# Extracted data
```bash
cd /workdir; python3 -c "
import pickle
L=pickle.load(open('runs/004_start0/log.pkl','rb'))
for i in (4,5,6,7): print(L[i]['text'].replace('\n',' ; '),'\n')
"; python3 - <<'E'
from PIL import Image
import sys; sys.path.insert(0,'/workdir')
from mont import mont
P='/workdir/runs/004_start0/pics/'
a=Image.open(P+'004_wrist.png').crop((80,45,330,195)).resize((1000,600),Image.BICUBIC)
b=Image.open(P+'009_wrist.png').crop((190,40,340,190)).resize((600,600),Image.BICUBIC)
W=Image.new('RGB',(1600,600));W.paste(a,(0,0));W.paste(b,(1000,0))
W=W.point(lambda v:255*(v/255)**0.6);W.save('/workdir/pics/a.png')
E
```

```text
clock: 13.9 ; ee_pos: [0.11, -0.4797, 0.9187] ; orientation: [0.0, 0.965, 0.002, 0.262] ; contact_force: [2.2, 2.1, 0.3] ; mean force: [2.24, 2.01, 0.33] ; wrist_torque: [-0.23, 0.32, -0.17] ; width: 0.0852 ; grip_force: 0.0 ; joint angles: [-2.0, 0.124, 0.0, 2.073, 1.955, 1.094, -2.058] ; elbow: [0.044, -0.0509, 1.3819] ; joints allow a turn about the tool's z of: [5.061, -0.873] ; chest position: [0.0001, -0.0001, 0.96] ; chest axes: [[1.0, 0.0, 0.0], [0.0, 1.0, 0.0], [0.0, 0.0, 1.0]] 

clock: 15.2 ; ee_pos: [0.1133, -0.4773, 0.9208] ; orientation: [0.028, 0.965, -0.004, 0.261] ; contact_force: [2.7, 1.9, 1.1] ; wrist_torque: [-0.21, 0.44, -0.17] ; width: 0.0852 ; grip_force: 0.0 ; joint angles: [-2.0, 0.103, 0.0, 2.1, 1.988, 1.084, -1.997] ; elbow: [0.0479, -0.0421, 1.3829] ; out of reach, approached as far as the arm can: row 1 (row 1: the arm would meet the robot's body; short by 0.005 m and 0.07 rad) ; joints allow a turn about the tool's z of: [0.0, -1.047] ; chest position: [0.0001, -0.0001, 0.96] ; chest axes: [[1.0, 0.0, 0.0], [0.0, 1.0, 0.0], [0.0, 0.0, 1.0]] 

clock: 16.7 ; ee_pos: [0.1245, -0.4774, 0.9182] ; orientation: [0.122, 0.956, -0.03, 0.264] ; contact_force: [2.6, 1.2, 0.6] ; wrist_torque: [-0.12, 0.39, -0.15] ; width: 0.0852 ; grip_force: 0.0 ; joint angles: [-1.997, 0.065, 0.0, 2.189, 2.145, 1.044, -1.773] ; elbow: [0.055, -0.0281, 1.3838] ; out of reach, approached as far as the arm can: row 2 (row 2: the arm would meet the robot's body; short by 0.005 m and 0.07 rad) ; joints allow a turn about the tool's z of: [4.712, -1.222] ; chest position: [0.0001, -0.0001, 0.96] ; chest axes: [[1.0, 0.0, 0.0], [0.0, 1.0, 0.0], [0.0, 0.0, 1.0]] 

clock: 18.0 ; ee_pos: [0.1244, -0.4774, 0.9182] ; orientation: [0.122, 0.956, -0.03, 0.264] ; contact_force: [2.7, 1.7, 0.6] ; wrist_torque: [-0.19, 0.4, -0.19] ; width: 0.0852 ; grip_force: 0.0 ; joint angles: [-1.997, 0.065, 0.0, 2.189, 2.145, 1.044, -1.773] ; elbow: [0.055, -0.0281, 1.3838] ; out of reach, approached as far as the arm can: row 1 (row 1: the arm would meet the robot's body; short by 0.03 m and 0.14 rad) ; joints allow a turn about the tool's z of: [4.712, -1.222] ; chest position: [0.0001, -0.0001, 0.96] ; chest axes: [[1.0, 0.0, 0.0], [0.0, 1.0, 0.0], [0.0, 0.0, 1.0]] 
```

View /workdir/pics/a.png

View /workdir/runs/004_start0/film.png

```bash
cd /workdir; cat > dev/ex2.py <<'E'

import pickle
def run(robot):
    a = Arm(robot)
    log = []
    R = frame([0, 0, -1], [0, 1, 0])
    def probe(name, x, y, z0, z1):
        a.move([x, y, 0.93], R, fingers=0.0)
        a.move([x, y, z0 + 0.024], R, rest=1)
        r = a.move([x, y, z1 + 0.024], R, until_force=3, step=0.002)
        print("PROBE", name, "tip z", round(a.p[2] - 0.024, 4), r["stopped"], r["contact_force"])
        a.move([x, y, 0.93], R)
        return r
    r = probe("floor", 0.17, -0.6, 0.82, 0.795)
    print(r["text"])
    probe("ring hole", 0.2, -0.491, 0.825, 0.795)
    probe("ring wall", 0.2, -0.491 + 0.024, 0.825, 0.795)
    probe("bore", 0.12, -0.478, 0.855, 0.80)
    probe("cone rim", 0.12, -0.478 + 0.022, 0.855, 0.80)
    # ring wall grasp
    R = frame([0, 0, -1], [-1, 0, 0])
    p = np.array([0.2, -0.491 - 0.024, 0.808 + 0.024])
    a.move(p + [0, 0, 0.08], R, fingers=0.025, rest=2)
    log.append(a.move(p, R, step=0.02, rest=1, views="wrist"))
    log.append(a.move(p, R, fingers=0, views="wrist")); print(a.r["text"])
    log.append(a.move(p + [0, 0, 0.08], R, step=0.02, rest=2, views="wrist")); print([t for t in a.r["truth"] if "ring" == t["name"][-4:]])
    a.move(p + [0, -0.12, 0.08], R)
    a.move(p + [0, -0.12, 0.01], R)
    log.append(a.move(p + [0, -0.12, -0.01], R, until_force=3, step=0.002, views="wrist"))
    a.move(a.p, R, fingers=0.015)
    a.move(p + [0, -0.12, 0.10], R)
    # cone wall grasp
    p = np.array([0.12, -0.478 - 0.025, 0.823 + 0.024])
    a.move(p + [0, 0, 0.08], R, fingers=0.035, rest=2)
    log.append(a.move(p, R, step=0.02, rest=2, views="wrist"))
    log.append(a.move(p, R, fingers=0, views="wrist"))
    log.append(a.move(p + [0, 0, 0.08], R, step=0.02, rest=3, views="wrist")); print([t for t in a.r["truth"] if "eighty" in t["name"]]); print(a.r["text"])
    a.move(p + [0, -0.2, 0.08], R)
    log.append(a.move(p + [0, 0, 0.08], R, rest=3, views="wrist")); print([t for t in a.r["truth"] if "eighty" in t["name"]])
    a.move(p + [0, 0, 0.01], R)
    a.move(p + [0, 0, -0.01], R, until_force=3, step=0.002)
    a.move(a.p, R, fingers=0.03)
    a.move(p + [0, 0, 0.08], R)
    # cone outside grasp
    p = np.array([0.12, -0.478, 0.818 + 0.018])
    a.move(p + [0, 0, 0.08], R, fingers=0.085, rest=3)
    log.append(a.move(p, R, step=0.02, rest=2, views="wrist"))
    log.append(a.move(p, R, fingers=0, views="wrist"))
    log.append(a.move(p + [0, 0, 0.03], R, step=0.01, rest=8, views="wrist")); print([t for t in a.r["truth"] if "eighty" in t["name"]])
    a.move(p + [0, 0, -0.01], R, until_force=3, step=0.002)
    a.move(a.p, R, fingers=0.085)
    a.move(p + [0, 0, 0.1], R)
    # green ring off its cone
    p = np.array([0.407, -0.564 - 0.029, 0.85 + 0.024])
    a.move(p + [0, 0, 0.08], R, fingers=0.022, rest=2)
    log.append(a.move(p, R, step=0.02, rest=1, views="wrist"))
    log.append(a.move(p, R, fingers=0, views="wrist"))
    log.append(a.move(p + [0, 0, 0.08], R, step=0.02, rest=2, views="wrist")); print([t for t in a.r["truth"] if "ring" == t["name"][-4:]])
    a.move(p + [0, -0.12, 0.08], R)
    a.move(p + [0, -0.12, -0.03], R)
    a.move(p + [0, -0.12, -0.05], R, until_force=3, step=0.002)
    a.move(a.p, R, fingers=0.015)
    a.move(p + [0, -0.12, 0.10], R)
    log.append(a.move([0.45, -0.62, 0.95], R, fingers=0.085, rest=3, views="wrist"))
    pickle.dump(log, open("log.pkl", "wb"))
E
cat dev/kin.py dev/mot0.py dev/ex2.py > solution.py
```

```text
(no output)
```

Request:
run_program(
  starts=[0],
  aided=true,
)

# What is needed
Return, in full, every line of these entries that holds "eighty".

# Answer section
    log.append(a.move(p + [0, 0, 0.08], R, step=0.02, rest=3, views="wrist")); print([t for t in a.r["truth"] if "eighty" in t["name"]]); print(a.r["text"])
    log.append(a.move(p + [0, 0, 0.08], R, rest=3, views="wrist")); print([t for t in a.r["truth"] if "eighty" in t["name"]])
    log.append(a.move(p + [0, 0, 0.03], R, step=0.01, rest=8, views="wrist")); print([t for t in a.r["truth"] if "eighty" in t["name"]])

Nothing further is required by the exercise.